By Katie Bray
James Bay, the artist behind ‘Hold Back The River’ and ‘Let It Go’, graced us with a dazzling concert, warming our homes with his acoustic songs of romance. On 21st October, he came to us live from The Globe Theatre in London, a setting renowned for its Shakespearian past.
As you will know, 2020 has been a year like no other. The current COVID-19 pandemic has limited live entertainment and social gatherings across the country. Many people are facing uncertainty and anxiety, thus gaining a sense of community is becoming increasingly more important. James Bay’s virtual concert offered just that: a night of music, love, and friendship from the comforts of your own couch. Central to this was his relationship with the band and a set that invited us into the intimate gig. Although the audience were not with him in person, the night was continually inclusive, toe-tapping and simply beautiful.
At the beginning of the concert, we are drawn to a balcony which serves as the upper stage, where we meet with James Bay, who began singing an acoustic version of ‘Scars’. He instantly proved his talents as an exemplary musician through his emotive vocals and the soul of his guitar. His tone here reflected the vulnerability of love, amplified with falsettos and tremolos that suggested the sincerity of every word. In this way, Bay helped the audience to become lost in themselves and his music.

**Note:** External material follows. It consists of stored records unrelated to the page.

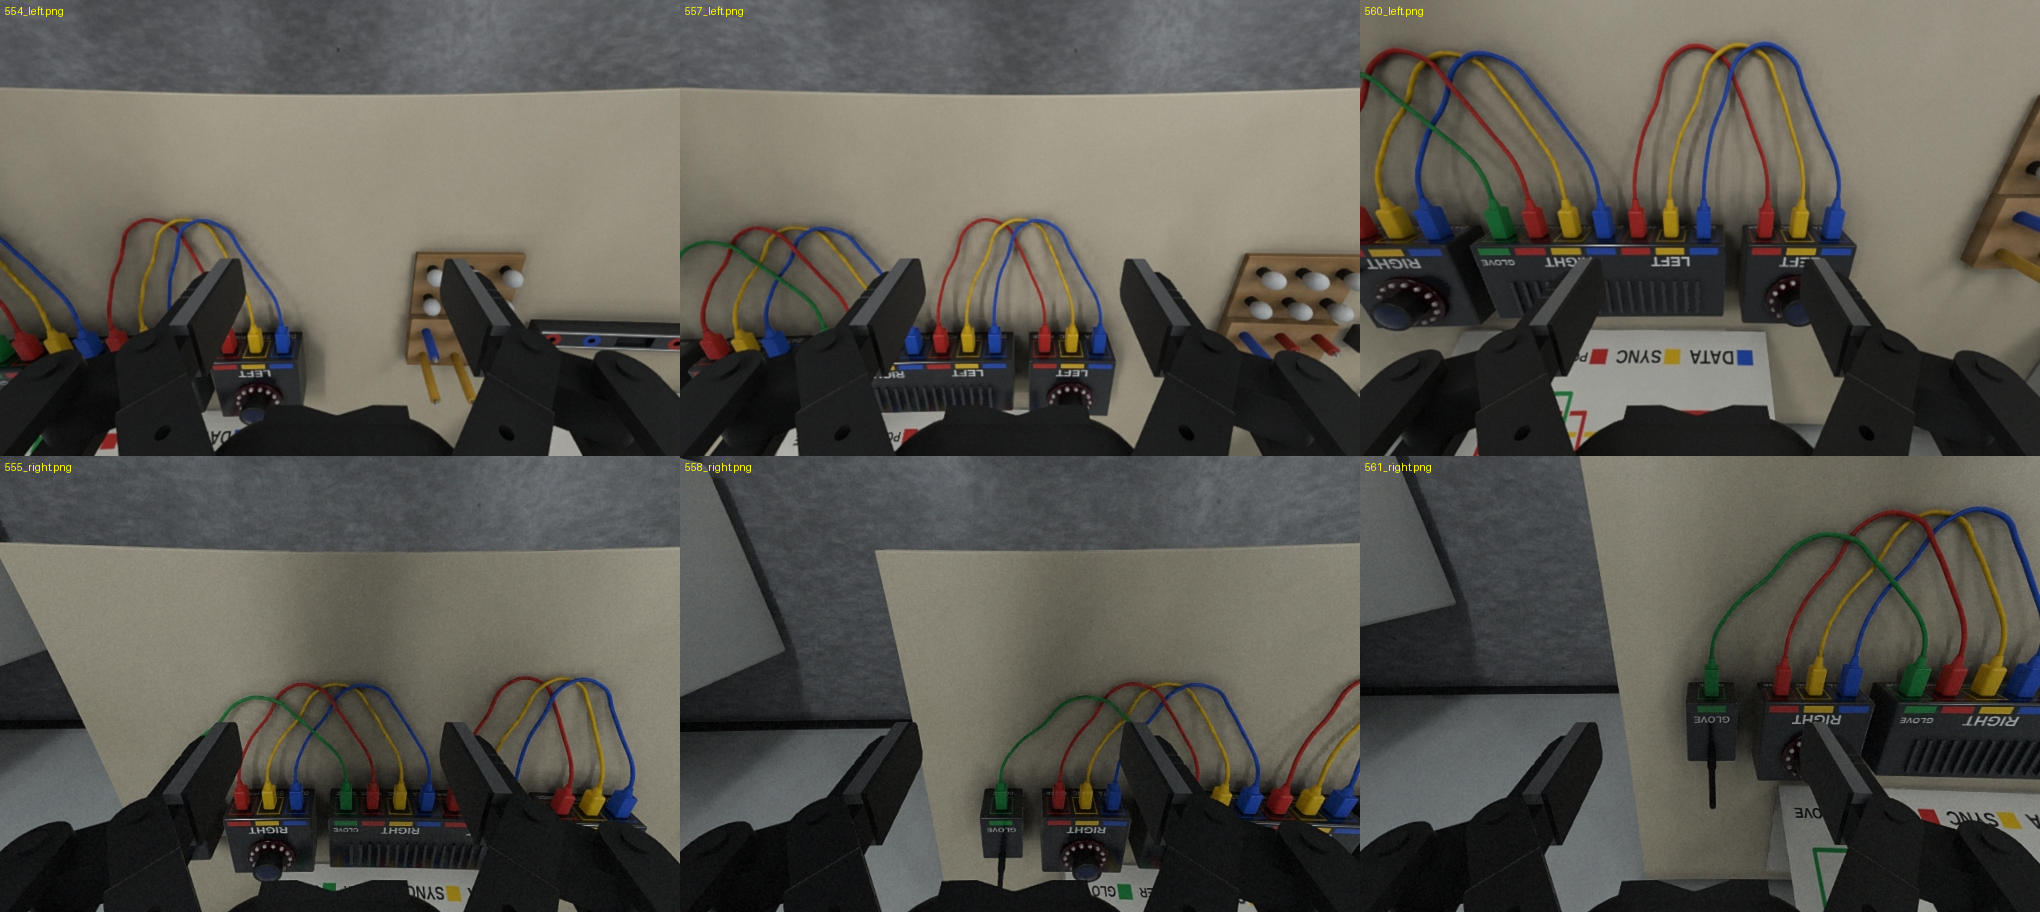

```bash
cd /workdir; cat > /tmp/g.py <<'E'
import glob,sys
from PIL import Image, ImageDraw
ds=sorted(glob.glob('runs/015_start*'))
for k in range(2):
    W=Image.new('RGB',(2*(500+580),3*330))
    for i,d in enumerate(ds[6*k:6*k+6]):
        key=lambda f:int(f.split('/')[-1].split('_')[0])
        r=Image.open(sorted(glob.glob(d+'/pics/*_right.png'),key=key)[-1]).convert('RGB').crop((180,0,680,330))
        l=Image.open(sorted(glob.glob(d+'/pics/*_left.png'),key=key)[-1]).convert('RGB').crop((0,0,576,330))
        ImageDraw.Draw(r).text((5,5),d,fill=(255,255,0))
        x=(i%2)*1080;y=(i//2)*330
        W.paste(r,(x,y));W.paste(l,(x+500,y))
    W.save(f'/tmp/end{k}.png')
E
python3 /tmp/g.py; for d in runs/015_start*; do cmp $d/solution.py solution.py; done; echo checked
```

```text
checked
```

As the night progressed, he transitioned from that lonely platform to the main stage area. There was an array of songs old and new, including ‘Peer-Pressure’, ‘Us’, ‘Chew On My Heart’, and ‘Let It Go’. However, this was not a solitary performance as he also played in a socially distanced band. The group made you feel central to their performance.
The main set acted like a friendly campfire with songs and stories to share. The band encircled me and the virtual audience, furthering this sense of community. With their light-hearted laughter and a harmony of instruments and voices, they created an unforgettable night of thrill and soul, much missed amid the pandemic. I particularly enjoyed the new interpretations of his old music. Bay had mentioned that he found it fun “reinventing songs” during the concert, and this creativity added an extra sense of unpredictability and anticipation. New elements to some of his songs included different instrumentation (as well as his iconic guitar swapping) and the use of a wider group of harmonising backing vocalists.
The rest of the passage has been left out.